Step 2: Search provider catalogs — which connectors for Looker Studio support your required platforms?

With your inventory in hand, visit the websites of connector for Looker Studio providers and check their data source lists. Providers differ widely in how many platforms they support and which API fields they expose. Some of the common providers I evaluate are Supermetrics, Windsor.ai, PowerMyAnalytics, Porter Metrics, Funnel, and a few niche connectors.
When I look at a provider I scan three things quickly:
- Do they support all the platforms on my list?
- Do they document the metrics and dimensions they expose (so I can check for specific fields)?
- What destination options do they provide — Looker Studio, Google Sheets, BigQuery, etc.?

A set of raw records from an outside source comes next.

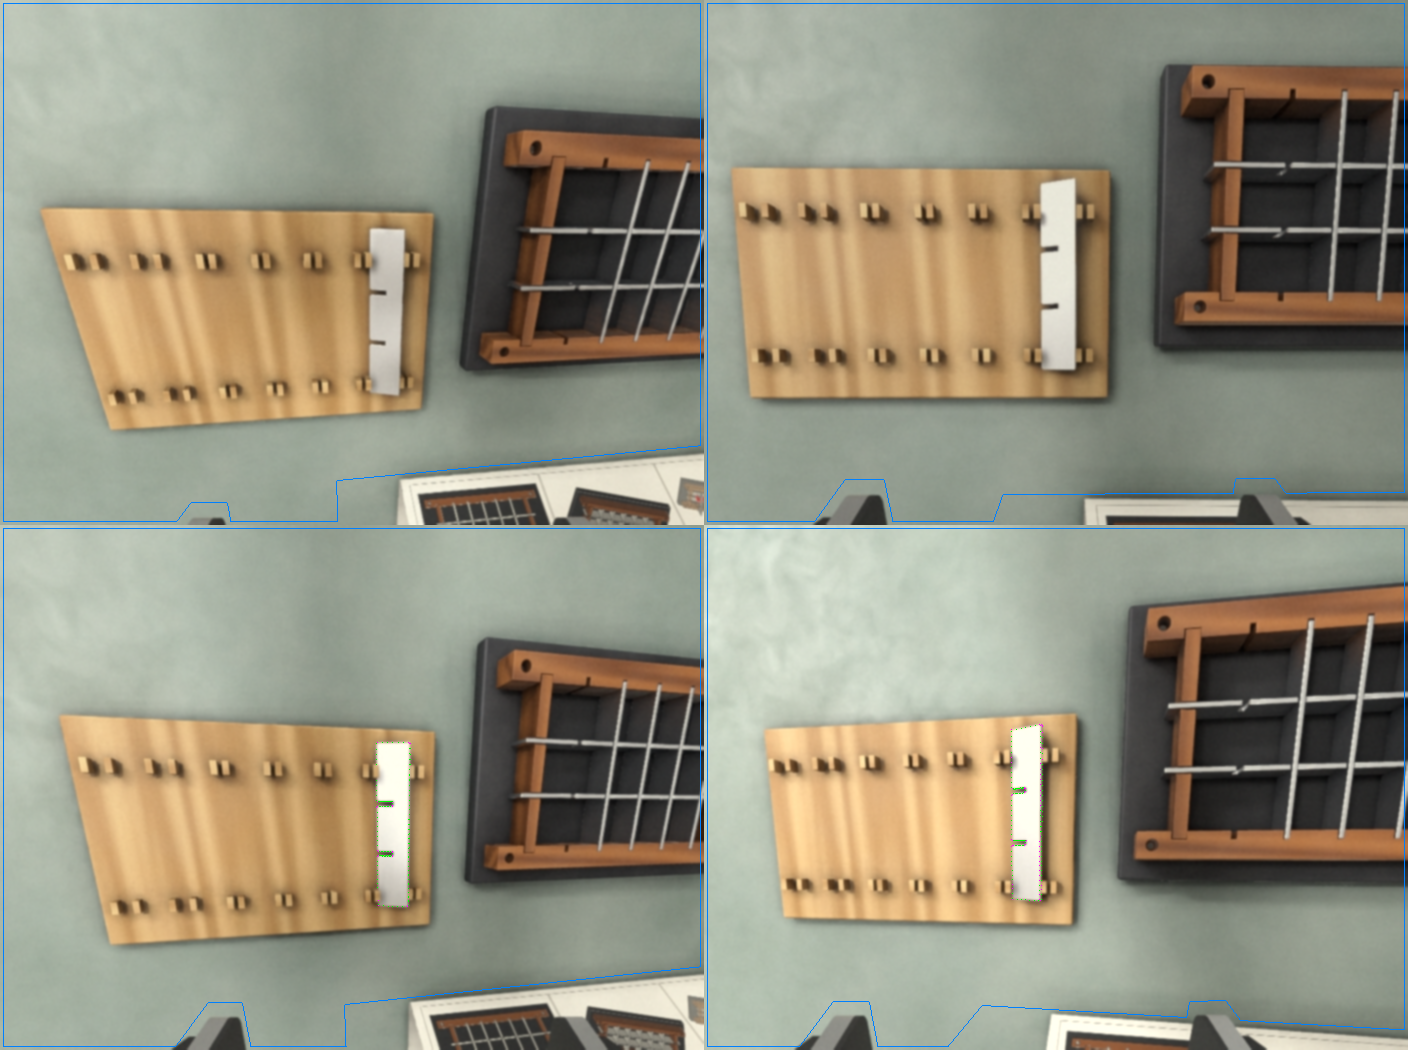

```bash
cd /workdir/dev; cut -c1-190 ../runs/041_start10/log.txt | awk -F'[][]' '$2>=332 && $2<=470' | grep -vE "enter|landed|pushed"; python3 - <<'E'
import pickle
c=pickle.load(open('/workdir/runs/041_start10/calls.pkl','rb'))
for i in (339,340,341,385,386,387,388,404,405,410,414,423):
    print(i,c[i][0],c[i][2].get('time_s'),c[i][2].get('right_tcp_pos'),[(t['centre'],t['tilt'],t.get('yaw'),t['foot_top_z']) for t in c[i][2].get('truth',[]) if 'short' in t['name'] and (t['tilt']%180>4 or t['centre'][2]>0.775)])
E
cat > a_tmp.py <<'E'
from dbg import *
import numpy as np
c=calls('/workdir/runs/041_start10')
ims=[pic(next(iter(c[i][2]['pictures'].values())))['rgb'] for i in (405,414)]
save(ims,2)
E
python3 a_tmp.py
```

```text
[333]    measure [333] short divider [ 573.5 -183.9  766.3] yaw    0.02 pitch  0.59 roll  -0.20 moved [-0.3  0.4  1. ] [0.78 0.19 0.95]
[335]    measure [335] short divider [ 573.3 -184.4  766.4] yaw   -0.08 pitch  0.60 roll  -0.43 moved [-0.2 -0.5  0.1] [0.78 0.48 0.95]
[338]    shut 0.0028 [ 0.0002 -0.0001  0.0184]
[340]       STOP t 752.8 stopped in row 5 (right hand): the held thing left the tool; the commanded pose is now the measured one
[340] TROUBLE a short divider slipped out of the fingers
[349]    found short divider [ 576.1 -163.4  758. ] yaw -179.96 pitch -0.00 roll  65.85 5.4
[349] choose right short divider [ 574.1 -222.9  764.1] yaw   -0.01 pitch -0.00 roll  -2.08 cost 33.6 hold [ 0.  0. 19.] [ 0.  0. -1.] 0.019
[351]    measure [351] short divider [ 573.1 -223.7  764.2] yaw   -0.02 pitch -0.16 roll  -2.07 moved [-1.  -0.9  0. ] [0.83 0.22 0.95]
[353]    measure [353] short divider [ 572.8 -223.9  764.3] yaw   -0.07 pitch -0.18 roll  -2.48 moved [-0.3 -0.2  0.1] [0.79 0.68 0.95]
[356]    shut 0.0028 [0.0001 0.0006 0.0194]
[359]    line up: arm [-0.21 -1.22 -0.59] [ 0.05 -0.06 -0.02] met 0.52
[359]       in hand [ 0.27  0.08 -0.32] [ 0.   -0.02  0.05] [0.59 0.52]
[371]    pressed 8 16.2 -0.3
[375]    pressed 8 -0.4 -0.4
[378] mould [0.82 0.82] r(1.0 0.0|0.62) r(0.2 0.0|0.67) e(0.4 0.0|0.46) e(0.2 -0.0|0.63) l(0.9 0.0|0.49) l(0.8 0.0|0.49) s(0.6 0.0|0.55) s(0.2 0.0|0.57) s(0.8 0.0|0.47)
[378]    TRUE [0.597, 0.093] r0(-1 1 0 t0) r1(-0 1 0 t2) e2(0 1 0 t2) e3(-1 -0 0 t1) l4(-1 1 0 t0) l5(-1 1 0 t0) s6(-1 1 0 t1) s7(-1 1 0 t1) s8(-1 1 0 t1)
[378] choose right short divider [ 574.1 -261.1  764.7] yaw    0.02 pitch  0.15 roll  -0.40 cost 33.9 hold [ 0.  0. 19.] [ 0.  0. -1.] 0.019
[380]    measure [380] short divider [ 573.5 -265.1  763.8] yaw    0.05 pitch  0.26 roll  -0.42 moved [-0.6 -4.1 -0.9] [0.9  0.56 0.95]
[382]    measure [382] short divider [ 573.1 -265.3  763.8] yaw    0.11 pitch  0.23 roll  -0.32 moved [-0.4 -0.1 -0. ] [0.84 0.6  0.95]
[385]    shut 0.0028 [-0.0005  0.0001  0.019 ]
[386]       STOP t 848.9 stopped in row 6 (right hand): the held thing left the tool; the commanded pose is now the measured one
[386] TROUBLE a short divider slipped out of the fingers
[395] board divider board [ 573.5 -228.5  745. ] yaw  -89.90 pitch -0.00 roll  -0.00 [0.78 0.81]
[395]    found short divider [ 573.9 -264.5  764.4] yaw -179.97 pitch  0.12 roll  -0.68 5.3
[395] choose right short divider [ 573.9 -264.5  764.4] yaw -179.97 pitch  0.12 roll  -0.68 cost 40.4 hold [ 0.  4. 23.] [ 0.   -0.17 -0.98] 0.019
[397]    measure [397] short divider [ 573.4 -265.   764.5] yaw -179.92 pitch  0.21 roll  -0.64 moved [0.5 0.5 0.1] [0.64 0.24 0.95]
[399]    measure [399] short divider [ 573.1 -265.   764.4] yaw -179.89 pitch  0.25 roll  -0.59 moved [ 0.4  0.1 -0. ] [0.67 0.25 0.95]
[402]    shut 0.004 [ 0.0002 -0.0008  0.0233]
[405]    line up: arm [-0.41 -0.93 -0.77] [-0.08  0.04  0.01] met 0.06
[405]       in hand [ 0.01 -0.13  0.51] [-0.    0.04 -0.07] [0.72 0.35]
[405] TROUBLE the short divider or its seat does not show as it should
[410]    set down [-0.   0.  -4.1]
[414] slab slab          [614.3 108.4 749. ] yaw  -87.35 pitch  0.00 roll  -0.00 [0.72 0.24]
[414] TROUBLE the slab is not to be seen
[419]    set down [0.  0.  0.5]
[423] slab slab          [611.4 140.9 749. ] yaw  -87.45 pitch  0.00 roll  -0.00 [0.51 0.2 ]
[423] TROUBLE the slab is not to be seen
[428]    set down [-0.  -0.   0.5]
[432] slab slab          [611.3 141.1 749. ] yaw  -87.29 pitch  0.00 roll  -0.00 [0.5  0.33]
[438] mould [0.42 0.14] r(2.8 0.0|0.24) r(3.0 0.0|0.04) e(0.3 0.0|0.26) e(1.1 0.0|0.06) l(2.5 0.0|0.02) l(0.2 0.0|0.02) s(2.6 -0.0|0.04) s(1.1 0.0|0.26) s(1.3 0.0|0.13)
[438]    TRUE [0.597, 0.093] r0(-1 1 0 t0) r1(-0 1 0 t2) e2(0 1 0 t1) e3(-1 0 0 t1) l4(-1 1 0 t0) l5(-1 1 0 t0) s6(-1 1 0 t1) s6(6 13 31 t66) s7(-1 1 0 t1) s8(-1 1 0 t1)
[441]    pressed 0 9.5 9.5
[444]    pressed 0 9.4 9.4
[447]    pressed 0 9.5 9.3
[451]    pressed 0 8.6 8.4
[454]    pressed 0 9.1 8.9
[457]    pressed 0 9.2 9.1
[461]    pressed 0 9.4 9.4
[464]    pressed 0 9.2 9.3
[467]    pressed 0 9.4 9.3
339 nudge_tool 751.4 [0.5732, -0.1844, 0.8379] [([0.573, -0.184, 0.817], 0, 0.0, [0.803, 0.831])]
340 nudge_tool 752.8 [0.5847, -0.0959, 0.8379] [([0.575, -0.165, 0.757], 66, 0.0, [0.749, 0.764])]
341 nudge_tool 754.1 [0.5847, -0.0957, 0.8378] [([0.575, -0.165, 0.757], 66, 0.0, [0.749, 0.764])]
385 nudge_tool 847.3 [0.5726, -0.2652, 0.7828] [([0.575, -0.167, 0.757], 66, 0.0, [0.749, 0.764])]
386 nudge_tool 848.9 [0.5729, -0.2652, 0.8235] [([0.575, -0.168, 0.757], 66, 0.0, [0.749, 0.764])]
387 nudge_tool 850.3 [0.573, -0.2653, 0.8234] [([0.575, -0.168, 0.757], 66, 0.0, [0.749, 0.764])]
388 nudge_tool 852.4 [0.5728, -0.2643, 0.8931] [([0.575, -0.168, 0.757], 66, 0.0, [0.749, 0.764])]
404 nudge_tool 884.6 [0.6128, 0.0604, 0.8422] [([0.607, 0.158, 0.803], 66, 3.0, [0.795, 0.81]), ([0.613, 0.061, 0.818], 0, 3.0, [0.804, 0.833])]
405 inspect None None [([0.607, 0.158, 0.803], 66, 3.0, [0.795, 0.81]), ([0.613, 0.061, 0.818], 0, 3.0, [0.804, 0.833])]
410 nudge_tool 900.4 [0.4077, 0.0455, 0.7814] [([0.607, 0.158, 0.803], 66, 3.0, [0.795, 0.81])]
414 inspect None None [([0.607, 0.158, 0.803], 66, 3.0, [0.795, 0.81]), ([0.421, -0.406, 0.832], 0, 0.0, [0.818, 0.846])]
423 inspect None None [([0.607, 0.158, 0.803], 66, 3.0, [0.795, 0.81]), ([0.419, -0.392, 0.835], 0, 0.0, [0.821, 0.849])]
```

Some providers, like Supermetrics, have extremely broad coverage and polished documentation. Others, like Porter Metrics, cover the most popular ad platforms but may miss niche channels such as AdRoll. Windsor.ai has grown quickly and exposes a lot of fields and destinations, including BigQuery on smaller plans than some competitors. Smaller or newer connectors might look cheap, but they sometimes omit fields or break more often — which brings me to the next step.
Step 3: Count your accounts and evaluate pricing tiers — agencies must be deliberate
Connector pricing commonly depends on three variables: the number of data sources, the number of accounts per data source, and the destination types. If you run a single-company setup, one or two connector accounts may be enough. If you run an agency, you might manage dozens or hundreds of client accounts. Check this carefully.
Example pricing patterns I see frequently:
- Plans that include a limited number of accounts per data source (e.g., three accounts). Perfect for a small business, painful for agencies.
- Plans that charge per destination (Google Sheets, Looker Studio vs BigQuery) or lock BigQuery behind higher tiers.
- Free or very cheap plans that restrict data sources drastically or limit to one account.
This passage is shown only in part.